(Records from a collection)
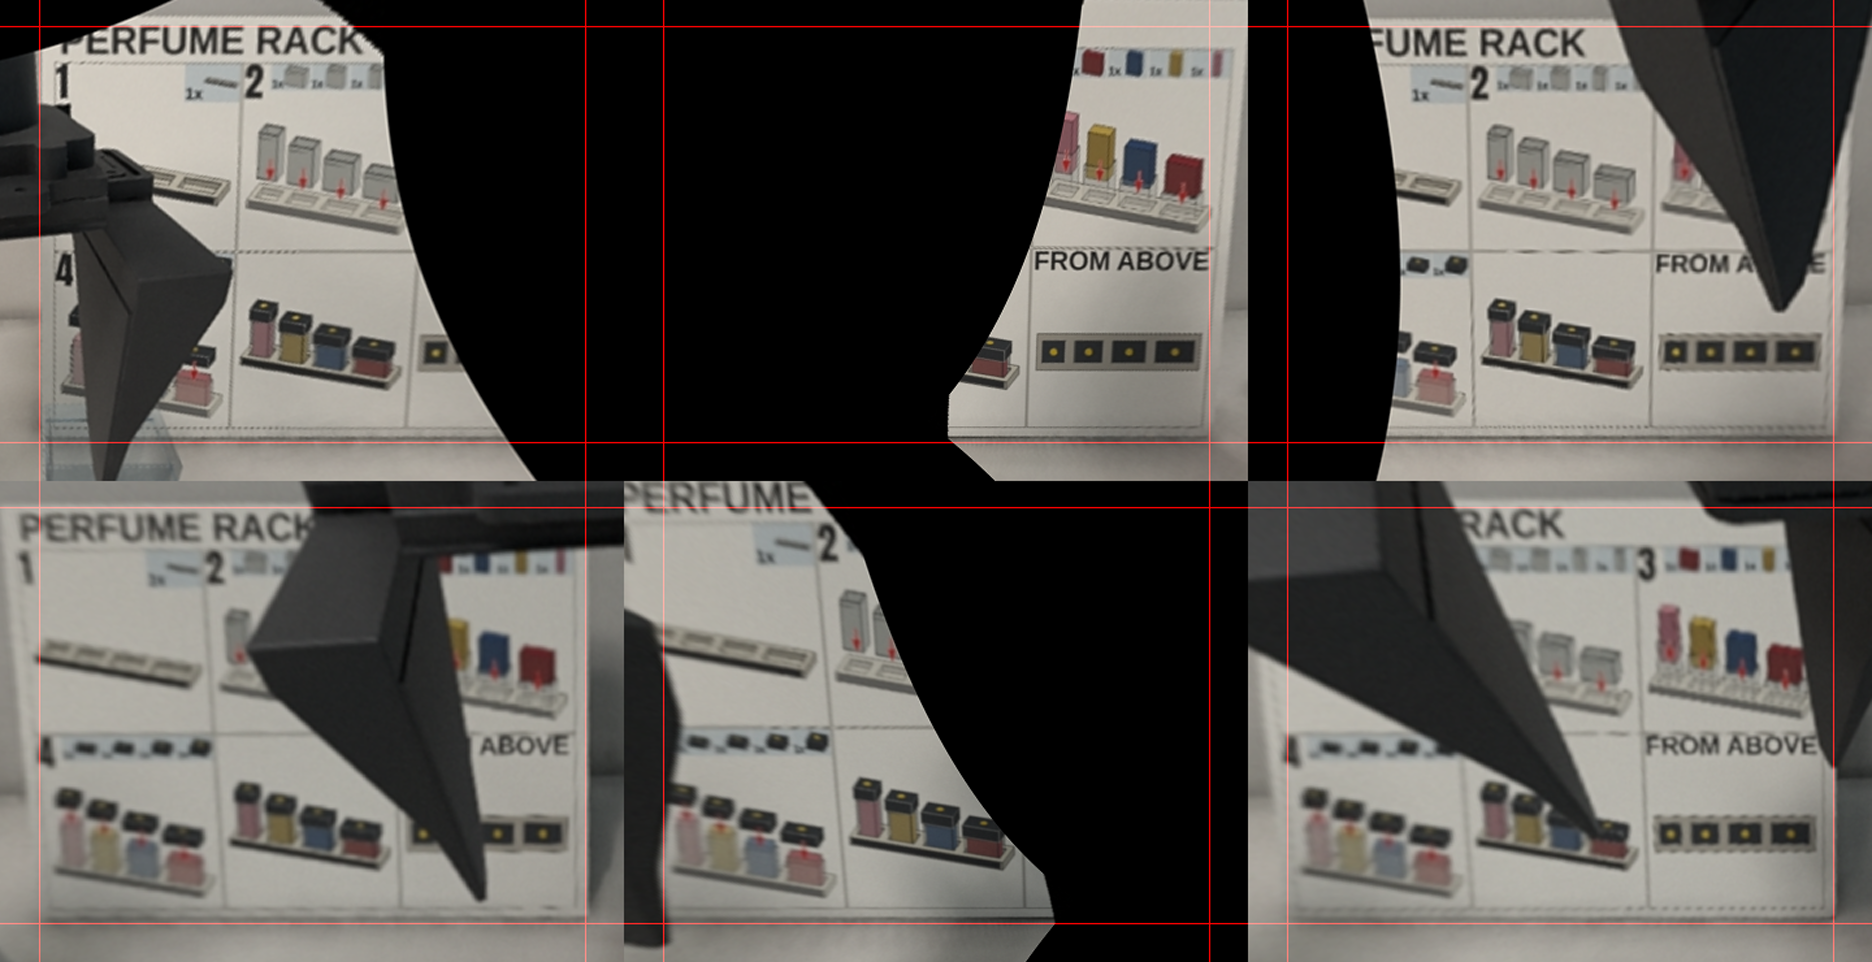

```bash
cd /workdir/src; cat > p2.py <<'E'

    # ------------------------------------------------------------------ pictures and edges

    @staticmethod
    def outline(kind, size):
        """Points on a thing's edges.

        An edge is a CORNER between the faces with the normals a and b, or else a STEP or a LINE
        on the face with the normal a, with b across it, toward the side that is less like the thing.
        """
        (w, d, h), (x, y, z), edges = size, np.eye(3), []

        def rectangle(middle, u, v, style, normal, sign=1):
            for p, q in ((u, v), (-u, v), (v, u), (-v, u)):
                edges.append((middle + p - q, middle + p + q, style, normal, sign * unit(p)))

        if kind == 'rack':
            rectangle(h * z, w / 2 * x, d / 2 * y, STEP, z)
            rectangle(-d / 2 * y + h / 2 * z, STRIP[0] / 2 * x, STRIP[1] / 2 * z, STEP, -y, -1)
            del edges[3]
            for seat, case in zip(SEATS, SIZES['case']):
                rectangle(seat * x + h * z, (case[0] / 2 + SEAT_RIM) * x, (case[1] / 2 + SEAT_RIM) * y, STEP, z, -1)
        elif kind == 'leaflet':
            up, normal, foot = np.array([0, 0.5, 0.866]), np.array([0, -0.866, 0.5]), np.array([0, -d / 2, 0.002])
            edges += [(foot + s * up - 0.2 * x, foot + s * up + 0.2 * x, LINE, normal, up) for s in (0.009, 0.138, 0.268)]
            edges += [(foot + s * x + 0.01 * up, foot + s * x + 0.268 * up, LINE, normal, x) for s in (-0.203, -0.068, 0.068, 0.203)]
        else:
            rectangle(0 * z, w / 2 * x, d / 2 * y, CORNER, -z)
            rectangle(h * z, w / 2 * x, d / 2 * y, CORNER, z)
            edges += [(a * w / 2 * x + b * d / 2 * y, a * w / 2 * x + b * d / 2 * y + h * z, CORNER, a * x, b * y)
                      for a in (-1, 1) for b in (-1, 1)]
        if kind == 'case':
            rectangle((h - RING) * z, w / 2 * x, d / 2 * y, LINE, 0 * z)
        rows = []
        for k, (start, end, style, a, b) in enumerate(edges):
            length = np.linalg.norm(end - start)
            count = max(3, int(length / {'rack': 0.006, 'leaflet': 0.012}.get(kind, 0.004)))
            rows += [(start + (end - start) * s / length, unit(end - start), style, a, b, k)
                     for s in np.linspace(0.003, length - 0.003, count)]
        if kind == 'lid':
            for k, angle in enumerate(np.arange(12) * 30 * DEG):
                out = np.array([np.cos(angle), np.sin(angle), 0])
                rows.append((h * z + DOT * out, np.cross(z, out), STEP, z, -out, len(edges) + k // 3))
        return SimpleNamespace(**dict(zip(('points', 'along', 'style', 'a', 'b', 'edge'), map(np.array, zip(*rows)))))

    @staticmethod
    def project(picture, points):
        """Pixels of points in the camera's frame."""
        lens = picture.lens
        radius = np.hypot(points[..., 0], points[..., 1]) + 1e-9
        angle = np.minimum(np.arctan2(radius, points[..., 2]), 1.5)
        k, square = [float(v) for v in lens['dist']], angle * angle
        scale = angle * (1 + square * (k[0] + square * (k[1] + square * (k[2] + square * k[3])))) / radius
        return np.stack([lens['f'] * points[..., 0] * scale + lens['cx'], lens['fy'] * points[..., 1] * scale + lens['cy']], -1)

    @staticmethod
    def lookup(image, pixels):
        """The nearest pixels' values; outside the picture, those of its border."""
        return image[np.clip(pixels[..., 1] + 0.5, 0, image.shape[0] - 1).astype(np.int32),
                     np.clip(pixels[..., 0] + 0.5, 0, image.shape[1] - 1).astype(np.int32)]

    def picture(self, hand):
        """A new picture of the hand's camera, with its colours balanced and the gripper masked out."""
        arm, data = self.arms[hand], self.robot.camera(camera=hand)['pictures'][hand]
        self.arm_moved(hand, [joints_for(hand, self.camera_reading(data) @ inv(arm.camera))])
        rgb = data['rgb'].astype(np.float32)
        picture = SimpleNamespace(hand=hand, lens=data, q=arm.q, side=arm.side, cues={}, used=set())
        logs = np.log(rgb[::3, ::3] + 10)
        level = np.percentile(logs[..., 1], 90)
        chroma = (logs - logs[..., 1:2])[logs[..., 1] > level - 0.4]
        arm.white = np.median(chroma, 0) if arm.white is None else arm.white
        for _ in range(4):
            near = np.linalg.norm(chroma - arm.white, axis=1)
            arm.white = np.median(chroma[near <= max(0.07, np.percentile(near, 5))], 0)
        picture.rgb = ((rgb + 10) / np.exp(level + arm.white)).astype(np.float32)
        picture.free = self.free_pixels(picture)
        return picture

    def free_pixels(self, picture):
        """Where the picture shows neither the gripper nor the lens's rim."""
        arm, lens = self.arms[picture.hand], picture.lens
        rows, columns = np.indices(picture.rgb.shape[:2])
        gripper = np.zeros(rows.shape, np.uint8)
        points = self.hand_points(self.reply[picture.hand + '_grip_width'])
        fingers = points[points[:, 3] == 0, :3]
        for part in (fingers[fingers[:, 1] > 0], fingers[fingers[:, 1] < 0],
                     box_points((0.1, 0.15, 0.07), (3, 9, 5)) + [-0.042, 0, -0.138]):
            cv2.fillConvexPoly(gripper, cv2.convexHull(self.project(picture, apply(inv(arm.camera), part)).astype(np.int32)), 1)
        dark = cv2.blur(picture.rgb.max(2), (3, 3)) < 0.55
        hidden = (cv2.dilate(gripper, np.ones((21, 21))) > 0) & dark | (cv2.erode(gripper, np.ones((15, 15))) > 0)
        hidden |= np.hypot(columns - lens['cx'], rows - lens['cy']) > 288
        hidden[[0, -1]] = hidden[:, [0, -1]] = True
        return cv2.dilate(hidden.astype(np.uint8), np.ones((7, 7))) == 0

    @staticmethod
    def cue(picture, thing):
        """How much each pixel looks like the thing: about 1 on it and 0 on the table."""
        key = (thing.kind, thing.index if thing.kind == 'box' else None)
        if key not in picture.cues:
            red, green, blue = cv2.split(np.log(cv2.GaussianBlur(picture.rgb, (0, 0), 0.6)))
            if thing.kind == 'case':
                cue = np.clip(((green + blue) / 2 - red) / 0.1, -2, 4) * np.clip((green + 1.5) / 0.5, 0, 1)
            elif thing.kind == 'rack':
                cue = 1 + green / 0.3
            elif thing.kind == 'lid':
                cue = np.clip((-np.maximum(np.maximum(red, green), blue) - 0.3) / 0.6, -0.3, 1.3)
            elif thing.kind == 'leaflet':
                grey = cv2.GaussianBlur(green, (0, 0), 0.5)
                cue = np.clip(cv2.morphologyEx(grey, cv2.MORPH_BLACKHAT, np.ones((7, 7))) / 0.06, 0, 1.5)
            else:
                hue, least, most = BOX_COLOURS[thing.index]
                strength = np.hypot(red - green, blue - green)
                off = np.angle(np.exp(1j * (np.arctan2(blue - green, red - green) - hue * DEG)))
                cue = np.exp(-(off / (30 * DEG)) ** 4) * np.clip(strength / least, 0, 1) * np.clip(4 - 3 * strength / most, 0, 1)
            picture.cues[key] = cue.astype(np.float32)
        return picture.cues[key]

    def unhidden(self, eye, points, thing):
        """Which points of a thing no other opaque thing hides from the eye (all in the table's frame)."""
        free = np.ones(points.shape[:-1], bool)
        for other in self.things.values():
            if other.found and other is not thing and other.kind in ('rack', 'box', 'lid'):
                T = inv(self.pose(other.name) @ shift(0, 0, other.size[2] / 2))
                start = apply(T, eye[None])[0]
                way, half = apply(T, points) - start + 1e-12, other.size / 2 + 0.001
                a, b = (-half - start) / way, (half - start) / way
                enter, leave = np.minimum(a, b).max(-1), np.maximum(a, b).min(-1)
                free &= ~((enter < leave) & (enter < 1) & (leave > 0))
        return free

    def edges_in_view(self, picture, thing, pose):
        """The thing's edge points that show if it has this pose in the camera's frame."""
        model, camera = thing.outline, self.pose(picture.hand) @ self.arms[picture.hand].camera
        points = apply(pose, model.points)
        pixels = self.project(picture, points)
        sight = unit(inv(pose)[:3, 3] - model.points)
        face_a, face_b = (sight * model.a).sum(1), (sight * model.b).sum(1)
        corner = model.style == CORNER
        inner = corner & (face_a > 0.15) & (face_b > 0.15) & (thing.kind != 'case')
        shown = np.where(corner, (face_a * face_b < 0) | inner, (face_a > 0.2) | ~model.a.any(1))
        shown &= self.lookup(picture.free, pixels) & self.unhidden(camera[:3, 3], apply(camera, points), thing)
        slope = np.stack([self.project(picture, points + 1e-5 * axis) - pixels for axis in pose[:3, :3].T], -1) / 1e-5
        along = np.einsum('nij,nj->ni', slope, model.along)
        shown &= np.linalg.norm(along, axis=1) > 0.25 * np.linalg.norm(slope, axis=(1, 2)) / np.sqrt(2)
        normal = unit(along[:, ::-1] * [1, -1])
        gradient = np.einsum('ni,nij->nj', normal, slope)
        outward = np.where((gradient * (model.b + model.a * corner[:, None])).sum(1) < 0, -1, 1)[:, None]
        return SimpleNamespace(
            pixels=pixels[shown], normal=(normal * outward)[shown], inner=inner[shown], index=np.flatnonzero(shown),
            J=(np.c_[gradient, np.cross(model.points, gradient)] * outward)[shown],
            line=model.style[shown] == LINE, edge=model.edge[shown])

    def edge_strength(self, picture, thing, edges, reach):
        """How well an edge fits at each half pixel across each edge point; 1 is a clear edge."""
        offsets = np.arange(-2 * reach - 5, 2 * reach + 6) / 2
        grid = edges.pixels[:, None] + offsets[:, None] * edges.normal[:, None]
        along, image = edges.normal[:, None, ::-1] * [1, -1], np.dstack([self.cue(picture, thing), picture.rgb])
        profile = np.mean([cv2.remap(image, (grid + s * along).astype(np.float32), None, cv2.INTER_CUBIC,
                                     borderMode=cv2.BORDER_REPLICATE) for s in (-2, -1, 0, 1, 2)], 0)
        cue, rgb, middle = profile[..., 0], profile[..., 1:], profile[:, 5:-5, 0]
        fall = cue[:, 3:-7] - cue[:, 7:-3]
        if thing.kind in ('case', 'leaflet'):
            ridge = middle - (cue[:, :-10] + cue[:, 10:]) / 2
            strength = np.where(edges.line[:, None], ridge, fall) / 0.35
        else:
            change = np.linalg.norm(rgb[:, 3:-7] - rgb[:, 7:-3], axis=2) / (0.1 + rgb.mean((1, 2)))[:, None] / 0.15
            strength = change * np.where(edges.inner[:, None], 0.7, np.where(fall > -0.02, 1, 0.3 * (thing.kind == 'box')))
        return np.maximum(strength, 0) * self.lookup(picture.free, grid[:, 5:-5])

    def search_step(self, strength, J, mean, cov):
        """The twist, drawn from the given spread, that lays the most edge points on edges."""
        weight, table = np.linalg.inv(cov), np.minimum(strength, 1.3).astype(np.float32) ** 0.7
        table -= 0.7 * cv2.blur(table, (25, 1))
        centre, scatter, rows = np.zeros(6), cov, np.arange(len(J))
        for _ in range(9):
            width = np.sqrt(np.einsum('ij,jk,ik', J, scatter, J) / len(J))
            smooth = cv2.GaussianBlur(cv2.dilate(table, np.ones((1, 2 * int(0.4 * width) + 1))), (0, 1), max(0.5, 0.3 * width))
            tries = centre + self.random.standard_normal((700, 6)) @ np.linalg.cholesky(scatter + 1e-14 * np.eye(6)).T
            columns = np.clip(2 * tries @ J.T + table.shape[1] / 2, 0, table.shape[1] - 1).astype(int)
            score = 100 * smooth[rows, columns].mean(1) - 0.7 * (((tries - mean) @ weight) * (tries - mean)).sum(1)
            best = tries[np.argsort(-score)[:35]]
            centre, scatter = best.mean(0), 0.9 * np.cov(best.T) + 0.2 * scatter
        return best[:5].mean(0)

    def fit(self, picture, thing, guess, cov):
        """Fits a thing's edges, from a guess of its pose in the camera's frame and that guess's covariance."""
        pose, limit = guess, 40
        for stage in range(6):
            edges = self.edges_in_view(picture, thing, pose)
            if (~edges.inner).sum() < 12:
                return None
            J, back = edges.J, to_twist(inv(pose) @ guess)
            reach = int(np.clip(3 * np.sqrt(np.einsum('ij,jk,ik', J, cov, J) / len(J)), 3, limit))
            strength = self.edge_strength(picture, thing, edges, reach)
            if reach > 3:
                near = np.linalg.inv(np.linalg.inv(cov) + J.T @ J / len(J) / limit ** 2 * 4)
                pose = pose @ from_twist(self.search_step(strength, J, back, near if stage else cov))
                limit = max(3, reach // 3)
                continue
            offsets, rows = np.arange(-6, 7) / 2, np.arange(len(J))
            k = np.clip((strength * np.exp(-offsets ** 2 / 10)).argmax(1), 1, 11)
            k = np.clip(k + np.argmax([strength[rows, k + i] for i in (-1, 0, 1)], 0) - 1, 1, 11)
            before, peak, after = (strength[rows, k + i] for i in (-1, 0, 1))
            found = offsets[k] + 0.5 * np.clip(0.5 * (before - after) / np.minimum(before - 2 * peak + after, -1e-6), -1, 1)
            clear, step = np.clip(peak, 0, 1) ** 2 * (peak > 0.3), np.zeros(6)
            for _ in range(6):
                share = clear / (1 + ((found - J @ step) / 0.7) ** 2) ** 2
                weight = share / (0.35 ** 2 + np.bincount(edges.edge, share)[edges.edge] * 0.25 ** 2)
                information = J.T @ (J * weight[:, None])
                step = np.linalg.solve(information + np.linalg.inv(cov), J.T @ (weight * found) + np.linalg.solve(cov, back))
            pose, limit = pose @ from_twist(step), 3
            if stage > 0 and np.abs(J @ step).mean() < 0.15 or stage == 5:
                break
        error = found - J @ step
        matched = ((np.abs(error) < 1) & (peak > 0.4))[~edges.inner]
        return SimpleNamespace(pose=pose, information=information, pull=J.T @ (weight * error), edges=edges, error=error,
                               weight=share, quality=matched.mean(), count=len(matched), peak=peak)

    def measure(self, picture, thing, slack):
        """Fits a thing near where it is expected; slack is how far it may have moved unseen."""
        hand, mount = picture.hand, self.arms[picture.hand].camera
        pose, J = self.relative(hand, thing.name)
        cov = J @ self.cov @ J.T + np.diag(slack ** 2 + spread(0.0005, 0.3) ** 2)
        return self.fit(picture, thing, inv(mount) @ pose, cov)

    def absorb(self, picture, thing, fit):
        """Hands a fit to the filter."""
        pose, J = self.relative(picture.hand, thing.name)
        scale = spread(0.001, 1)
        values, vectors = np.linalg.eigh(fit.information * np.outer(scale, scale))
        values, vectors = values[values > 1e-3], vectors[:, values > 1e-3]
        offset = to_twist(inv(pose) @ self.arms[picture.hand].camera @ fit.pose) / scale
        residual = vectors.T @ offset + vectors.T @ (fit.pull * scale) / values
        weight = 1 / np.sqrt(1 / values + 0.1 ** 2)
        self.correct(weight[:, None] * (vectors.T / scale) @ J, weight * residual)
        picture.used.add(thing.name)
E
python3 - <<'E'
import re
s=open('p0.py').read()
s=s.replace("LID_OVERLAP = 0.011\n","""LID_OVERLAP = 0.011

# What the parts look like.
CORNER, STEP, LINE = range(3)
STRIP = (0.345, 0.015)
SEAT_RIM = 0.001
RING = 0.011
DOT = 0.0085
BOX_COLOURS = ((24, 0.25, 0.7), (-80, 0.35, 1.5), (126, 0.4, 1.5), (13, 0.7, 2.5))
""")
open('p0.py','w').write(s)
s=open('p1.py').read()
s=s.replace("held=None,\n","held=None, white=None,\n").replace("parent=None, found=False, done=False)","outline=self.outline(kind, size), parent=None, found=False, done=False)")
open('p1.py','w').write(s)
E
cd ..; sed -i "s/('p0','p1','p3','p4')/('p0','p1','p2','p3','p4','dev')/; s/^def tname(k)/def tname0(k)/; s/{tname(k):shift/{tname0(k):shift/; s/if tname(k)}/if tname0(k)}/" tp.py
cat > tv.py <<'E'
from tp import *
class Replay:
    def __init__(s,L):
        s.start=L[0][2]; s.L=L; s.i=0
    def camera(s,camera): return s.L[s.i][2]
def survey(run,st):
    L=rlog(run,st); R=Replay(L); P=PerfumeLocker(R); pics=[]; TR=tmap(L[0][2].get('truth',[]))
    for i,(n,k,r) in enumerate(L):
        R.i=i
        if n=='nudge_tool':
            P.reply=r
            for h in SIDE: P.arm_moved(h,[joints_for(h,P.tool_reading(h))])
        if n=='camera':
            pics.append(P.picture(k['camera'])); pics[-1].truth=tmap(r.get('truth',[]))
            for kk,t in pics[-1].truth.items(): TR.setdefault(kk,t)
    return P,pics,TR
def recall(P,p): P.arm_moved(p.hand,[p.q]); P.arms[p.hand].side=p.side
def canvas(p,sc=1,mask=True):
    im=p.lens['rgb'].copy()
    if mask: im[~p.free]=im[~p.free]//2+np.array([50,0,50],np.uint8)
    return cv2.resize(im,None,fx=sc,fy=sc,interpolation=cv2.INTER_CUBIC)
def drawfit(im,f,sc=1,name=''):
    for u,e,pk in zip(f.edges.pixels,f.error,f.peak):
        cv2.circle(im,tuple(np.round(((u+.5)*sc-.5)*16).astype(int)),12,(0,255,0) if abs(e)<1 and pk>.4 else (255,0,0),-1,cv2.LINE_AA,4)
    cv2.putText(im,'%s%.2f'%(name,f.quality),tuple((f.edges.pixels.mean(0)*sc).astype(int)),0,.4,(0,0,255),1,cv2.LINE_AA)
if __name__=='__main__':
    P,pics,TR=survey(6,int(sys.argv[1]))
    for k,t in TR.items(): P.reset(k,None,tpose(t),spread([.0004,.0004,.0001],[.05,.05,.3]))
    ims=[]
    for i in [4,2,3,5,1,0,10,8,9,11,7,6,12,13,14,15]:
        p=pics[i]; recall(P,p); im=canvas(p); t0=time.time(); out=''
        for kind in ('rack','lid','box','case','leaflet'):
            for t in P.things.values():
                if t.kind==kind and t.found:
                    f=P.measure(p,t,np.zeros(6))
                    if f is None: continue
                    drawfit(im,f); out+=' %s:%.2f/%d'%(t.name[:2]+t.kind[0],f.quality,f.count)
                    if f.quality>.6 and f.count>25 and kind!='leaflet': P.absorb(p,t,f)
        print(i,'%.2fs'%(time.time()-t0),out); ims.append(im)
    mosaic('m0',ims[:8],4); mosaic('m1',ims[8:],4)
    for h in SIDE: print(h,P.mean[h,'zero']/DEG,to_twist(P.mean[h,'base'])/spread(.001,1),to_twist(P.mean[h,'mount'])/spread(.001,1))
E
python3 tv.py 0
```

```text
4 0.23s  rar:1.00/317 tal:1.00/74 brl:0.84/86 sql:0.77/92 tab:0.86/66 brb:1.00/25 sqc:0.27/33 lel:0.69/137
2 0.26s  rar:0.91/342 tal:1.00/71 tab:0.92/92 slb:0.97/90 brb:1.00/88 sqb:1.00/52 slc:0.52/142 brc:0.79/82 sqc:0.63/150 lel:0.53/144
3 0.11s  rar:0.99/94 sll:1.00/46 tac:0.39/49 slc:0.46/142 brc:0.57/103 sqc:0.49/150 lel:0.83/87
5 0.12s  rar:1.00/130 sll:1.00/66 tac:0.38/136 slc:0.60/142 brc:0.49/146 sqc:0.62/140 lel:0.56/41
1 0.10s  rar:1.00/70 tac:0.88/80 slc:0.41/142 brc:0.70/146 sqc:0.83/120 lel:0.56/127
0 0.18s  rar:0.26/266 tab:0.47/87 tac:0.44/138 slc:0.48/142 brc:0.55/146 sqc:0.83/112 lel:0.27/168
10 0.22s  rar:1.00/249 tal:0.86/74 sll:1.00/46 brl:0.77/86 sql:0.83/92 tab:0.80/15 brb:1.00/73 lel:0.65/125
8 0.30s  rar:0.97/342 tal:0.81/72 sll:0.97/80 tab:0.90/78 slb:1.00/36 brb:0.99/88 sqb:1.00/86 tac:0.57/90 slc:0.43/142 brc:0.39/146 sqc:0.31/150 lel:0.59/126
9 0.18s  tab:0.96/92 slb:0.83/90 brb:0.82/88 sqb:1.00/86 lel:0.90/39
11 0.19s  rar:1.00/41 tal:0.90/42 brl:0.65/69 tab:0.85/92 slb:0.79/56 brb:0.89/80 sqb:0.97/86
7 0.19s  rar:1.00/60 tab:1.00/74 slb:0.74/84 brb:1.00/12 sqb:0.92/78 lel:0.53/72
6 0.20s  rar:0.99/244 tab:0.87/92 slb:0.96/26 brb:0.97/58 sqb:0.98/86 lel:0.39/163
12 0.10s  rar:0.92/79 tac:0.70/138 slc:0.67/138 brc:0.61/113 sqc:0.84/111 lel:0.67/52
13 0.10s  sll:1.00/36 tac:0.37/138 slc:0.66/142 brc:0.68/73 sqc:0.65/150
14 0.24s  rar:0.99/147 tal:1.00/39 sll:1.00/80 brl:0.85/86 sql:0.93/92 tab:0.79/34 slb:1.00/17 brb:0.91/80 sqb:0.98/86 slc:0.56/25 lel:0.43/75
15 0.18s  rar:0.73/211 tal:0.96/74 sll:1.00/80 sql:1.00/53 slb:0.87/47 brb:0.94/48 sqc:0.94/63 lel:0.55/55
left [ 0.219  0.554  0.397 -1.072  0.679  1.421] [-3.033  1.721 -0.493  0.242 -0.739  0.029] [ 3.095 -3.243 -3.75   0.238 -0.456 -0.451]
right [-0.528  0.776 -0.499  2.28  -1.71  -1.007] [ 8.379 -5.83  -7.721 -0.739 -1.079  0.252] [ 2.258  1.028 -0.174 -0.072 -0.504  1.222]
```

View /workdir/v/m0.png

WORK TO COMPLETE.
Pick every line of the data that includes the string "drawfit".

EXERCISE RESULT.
def drawfit(im,f,sc=1,name=''):
                    drawfit(im,f); out+=' %s:%.2f/%d'%(t.name[:2]+t.kind[0],f.quality,f.count)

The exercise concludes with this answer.